Thus, even as post-modernism's stance as normal science (in Kuhnian terms; cf. Kuhn 1962) is still de rigueur, the translation of critical realism from its highly philosophical analyses into a broader understanding may ring change. The seeds of sensed discomfort have been apparent for quite some time. As hinted at above about both Du Toit and me, the feeling had never completely disappeared within post-modernism that there is, after all, still something "out there", or perhaps "in here", namely the experience, the sense of an Other. This deep-lying awareness has been present in post-modernists fully versed in a range of academic disciplines, and has for precisely that reason given rise to the coming into being of the academic discipline of spirituality (cf. Kourie 2009:148-173), which takes seriously the awareness and the sense of the holy, in all its diversity, as its specialism. This experience, with the groundwork classically set by William James (1902) and Rudolph Otto (1917/1923) and of given expression by the recurring phrase of a "turn to spirituality" (influentially used by Ashley 1995:13-18), cannot do without the idea of (the reality of) the Divine. Faith is a relation to something that can hardly be understood existentially as a notion without reference (the concept of nirvana in Indian religions, for instance, stands in relation to this existence, jenseits: the idealised state of nirvana stands over against the life here). Even if in mystic terms this Other or Divine had already in the pre-modern era, at times, been identified as a Nothingness (cf. Kourie 2008:59-75), it was not because the Something was thought to be non-existent. Precisely the opposite, the object of adoration was of such fullness (oorvloedigheid/ eksessiwiteit), to appropriate from another context the language of Goosen 2007:418-428), that no extant words, ideas, metaphors and so forth could come close to approximating Wezer (a term for the divine from Waaijman 2004, translateable as, perhaps, "the [great] Be-ing").

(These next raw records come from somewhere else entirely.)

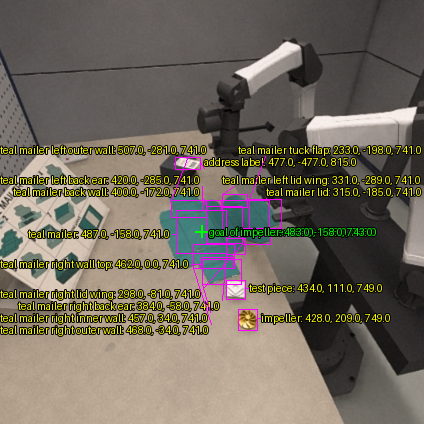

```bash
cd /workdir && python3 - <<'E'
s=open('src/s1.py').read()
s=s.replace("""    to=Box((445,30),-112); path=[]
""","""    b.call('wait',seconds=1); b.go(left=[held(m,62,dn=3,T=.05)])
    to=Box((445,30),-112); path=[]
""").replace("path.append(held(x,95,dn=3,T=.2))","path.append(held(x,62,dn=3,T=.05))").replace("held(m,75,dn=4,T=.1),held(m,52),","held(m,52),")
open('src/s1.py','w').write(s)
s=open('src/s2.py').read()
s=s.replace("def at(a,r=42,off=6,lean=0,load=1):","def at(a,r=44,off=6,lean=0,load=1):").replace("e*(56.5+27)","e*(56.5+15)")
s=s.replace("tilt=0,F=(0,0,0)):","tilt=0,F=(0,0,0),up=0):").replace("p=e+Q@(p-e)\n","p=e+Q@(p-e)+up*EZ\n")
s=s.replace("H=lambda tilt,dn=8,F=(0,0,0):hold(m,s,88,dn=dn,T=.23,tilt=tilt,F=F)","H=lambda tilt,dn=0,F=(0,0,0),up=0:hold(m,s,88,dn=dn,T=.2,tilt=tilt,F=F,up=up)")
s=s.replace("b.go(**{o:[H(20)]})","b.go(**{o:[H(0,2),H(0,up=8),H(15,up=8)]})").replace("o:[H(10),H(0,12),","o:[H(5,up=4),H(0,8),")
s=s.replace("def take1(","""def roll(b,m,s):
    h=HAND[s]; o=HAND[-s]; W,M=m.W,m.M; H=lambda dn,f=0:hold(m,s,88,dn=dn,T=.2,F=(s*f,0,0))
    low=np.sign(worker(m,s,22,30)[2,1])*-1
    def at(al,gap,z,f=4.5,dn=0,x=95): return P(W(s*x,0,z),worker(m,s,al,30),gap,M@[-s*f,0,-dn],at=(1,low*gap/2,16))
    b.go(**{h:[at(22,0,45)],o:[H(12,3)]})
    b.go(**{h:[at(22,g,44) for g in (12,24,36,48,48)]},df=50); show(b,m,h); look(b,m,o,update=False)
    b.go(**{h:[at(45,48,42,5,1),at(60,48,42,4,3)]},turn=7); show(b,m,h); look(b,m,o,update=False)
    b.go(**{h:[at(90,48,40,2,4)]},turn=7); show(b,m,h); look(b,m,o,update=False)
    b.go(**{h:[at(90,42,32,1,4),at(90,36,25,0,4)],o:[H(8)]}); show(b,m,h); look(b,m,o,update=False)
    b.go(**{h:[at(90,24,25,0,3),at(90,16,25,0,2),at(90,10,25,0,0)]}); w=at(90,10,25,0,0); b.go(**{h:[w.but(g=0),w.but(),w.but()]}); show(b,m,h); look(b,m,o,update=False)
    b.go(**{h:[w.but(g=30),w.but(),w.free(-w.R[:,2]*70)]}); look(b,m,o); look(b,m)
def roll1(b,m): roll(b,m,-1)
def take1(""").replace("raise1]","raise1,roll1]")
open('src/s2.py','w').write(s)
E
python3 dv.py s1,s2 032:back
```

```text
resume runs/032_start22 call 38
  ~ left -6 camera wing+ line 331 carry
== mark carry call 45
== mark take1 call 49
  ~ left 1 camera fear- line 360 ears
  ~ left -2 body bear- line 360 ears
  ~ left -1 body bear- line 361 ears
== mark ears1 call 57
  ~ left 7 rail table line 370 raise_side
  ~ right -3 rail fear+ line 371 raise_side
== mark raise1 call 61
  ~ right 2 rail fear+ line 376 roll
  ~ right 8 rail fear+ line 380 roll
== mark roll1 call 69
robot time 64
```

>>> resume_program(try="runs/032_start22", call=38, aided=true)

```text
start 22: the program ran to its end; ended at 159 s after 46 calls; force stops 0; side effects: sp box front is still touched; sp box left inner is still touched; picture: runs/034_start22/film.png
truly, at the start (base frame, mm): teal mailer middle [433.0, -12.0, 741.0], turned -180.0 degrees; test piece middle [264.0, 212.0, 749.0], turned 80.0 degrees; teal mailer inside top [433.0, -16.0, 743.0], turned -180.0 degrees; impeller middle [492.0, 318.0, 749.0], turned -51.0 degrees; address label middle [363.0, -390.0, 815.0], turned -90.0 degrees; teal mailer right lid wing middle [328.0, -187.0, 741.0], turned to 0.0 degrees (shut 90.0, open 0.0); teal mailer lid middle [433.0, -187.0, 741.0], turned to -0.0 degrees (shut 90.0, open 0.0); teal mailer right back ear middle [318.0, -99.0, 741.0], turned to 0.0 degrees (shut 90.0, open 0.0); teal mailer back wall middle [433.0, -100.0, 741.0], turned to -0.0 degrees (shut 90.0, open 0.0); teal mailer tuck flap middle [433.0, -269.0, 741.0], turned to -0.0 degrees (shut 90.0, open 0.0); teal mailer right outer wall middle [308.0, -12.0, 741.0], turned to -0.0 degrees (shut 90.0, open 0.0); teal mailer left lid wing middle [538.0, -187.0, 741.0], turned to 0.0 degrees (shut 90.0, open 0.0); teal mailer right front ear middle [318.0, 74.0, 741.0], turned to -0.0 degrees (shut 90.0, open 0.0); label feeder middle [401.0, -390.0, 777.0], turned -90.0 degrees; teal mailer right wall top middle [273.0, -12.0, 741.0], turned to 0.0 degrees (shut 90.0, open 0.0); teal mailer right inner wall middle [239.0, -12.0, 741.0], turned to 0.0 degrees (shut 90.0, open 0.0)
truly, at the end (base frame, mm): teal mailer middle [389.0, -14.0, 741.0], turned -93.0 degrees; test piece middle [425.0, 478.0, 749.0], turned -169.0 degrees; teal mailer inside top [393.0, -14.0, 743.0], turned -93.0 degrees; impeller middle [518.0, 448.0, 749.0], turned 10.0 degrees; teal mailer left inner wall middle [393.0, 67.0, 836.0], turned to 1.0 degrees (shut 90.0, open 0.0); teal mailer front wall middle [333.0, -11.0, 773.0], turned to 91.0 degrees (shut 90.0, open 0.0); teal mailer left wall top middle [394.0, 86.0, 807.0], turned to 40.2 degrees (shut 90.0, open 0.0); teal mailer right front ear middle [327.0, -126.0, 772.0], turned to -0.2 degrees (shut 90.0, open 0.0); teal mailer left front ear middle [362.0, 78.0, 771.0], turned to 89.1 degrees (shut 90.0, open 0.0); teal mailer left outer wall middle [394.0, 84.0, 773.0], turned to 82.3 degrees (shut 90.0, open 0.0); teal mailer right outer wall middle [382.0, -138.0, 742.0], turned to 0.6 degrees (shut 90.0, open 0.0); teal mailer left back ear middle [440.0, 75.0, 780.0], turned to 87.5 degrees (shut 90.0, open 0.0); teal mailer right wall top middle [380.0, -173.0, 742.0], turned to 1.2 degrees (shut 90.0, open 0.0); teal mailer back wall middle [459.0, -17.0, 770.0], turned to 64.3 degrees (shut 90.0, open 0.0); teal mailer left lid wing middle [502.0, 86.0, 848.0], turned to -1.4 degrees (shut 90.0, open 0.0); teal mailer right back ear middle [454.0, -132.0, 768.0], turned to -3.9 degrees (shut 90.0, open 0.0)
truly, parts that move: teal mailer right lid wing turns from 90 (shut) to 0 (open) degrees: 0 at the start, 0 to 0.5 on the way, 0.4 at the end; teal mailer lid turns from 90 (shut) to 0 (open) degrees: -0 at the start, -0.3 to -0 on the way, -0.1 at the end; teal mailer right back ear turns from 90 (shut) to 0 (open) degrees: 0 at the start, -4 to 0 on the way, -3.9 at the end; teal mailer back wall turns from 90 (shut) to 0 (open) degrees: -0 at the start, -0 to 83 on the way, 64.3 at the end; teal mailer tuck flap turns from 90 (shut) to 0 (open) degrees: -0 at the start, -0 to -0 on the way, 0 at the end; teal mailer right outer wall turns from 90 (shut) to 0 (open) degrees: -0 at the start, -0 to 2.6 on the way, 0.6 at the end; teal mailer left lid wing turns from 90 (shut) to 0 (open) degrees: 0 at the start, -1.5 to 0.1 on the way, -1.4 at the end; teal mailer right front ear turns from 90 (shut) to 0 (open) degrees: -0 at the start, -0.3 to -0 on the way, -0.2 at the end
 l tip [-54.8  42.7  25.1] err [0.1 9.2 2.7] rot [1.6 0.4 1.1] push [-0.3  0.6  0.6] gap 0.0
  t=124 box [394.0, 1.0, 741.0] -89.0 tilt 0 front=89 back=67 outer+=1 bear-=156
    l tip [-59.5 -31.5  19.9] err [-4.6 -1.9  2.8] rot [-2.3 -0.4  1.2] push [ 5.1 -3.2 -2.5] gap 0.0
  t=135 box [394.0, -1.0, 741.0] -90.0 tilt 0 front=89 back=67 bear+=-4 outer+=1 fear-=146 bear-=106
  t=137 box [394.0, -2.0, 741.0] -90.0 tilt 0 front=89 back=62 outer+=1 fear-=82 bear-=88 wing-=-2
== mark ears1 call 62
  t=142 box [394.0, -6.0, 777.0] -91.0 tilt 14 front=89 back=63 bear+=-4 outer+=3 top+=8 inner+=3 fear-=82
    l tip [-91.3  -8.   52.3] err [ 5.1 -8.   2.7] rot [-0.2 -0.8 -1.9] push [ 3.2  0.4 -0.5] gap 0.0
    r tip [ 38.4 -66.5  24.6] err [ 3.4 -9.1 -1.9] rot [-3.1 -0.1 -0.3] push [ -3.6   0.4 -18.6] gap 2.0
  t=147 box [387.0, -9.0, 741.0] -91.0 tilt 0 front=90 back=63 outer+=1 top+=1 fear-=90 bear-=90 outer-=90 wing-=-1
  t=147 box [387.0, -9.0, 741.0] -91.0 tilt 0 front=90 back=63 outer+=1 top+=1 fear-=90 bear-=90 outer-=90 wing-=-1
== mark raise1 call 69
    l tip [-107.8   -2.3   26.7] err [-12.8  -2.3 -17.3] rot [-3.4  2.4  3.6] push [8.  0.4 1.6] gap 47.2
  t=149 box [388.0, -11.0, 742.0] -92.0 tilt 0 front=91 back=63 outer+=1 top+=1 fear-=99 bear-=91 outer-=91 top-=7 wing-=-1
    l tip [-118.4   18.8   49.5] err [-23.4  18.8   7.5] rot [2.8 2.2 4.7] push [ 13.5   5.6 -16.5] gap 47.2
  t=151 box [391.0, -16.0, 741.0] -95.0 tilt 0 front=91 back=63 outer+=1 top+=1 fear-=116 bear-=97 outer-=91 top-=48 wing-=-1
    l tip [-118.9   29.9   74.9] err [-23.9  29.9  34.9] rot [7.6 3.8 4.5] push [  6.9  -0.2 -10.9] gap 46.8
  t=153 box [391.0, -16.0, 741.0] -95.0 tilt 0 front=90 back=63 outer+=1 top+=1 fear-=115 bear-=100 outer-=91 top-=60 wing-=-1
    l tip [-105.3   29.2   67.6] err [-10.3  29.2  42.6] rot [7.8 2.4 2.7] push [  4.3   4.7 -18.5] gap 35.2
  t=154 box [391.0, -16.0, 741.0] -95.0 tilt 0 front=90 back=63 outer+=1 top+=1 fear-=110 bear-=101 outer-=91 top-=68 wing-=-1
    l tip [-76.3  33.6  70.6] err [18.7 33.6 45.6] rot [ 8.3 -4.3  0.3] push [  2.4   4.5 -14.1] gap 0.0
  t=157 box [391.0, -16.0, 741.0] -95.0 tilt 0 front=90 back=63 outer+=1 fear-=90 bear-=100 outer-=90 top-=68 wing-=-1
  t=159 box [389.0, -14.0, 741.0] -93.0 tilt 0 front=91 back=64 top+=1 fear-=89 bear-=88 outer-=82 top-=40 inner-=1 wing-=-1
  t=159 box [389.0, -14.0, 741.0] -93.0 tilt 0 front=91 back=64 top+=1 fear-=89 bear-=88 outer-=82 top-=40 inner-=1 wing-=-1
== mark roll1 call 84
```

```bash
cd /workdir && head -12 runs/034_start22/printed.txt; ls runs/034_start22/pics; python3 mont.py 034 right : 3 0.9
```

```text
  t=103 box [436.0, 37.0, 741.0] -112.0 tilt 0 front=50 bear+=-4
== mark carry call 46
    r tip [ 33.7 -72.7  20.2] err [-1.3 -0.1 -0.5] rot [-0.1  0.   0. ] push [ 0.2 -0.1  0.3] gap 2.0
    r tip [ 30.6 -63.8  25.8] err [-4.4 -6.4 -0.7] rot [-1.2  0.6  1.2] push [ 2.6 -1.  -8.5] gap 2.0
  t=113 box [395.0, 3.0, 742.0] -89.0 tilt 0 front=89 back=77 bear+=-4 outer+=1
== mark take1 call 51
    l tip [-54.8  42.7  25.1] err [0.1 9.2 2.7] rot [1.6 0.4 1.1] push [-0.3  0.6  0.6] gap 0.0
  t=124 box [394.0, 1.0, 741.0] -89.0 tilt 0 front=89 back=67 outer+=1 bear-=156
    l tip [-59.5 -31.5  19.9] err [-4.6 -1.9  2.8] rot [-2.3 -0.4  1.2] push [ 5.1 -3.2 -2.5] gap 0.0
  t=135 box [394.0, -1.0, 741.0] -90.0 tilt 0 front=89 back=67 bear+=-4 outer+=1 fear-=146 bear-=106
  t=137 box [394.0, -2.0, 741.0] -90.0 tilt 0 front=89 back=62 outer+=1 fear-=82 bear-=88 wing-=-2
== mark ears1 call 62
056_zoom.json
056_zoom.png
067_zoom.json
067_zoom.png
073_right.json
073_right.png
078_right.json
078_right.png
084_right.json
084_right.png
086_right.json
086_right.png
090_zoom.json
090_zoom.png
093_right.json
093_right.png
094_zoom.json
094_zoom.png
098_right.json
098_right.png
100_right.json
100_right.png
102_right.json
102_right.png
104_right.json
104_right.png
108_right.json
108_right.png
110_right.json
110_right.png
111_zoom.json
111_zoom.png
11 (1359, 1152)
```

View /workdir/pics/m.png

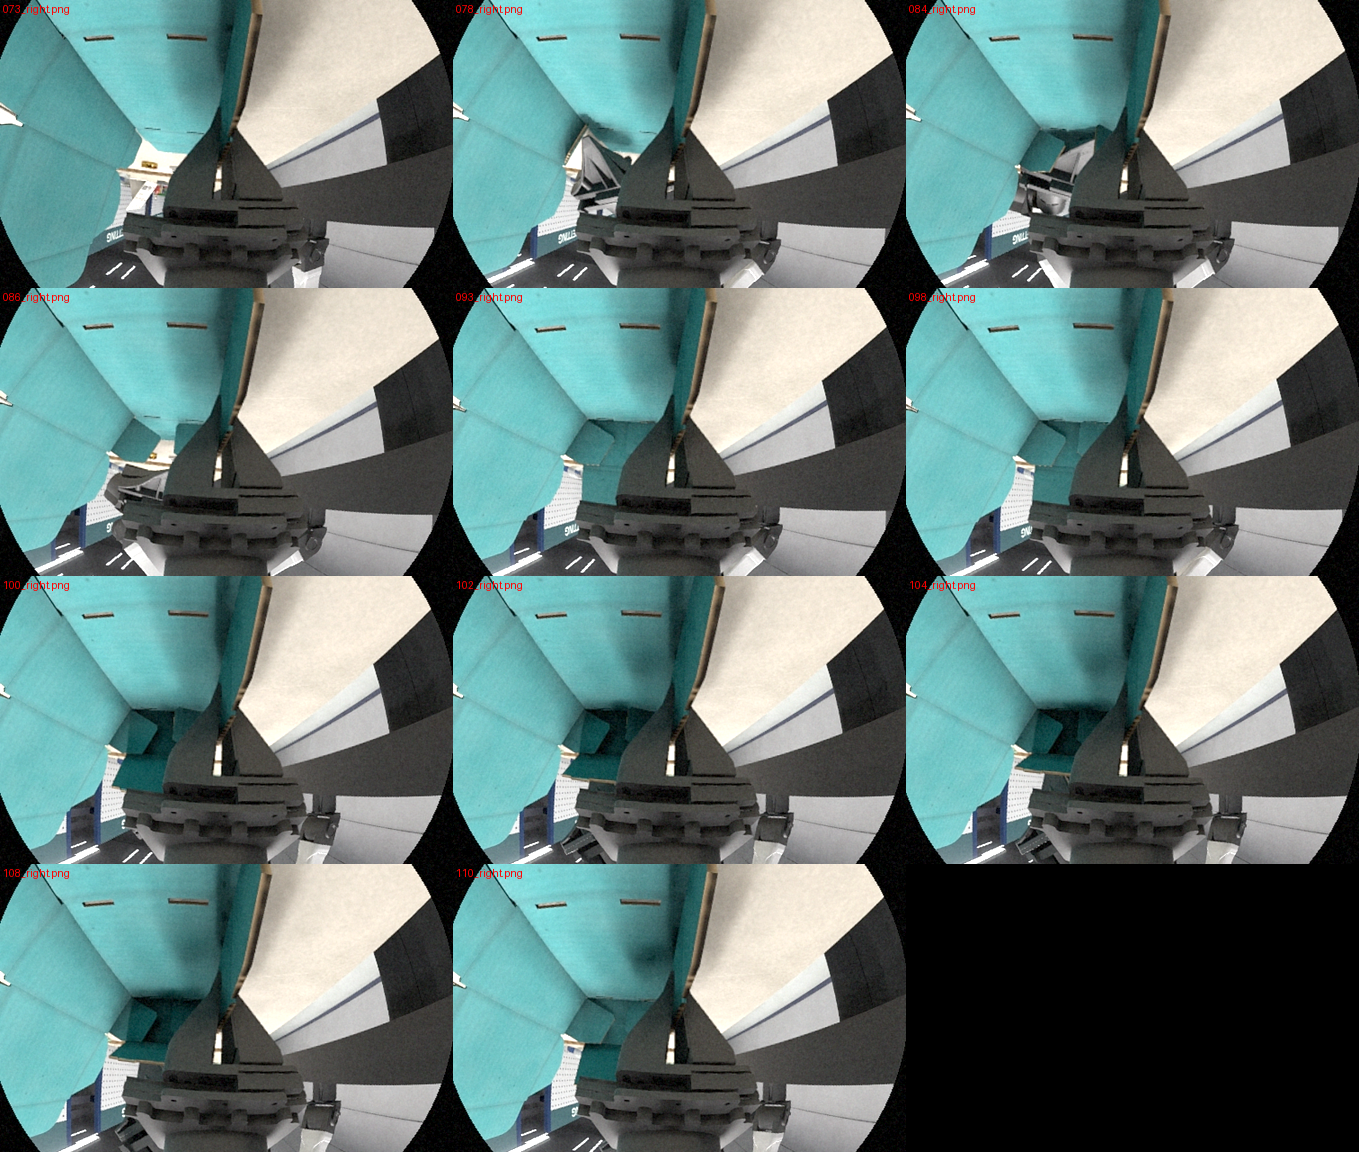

Hence, as a vague echo of this mystic sense of the Absolutely Absolute, the children of post-modernity in our time had to add the brackets to their, or more truthfully, our religious sensibilities: "(the reality of)" ... the Divine/God/the Other. The unbelievability of belief could in the last half millennium neither shatter itself completely against the stone wall of rationalist modernism nor entirely absorb itself into the sponge of relativist post-modernism. There is no doubt that it was influenced by the base-truth assumptions of these eras, but those who retained faith nonetheless could never deal entirely with, respectively, the "firmity" or the "infirmity" of these two cultural phases. The truths of both these "worlds" were just too severe.

It is these broad cultural-philosophical understandings that have also influenced matters related to religiosity in South Africa over the ages. These will not be traced here (for general overviews of South African history, cf. e.g. Davenport & Saunders 2000, Giliomee 2003, Thompson 2010; related to religion, cf. e.g. De Gruchy & De Gruchy 2005, Sundkler & Steed 2000, Hofmeyr & Pillay 1994), but they do form the context of our time and place and of aspects of the currently changing South African theological landscape indicated here. The fact that we do find ourselves at a kind of cultural-philosophical cusp should be seen as the first characteristic of the time in which we find ourselves at present. In some respects, this placement will reverberate in what is touched on below.

 

Contextuality/liberation as theological heart, but not art. An academic inclination (trend 2)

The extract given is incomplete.